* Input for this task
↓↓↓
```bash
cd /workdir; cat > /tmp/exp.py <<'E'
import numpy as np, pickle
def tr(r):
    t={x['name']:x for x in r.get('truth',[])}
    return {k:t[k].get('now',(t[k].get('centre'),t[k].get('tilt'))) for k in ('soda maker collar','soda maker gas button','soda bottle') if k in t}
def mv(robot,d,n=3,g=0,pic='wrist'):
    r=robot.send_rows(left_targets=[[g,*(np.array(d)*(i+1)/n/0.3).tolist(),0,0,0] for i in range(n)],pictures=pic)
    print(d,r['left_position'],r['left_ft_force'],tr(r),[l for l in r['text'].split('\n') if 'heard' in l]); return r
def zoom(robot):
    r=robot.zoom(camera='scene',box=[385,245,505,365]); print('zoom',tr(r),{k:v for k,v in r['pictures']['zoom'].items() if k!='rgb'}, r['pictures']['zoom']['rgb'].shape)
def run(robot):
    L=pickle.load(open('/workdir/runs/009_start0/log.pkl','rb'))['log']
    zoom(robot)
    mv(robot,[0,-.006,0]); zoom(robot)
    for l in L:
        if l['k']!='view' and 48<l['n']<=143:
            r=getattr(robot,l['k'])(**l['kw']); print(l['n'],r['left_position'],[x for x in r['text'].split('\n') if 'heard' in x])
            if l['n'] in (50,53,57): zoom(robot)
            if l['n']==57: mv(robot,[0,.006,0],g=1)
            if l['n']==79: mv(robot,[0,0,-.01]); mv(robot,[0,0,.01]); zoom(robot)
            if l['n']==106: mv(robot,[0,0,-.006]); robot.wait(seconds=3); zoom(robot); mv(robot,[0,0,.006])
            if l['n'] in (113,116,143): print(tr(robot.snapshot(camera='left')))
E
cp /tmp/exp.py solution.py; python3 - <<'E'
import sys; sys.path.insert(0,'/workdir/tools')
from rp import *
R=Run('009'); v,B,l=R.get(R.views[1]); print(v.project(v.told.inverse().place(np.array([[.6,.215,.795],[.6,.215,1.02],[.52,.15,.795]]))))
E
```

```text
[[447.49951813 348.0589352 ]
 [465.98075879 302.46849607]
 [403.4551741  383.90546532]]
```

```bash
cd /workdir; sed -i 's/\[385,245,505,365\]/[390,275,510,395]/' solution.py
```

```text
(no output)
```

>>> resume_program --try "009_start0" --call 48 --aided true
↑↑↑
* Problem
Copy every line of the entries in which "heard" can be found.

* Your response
    print(d,r['left_position'],r['left_ft_force'],tr(r),[l for l in r['text'].split('\n') if 'heard' in l]); return r
            r=getattr(robot,l['k'])(**l['kw']); print(l['n'],r['left_position'],[x for x in r['text'].split('\n') if 'heard' in x])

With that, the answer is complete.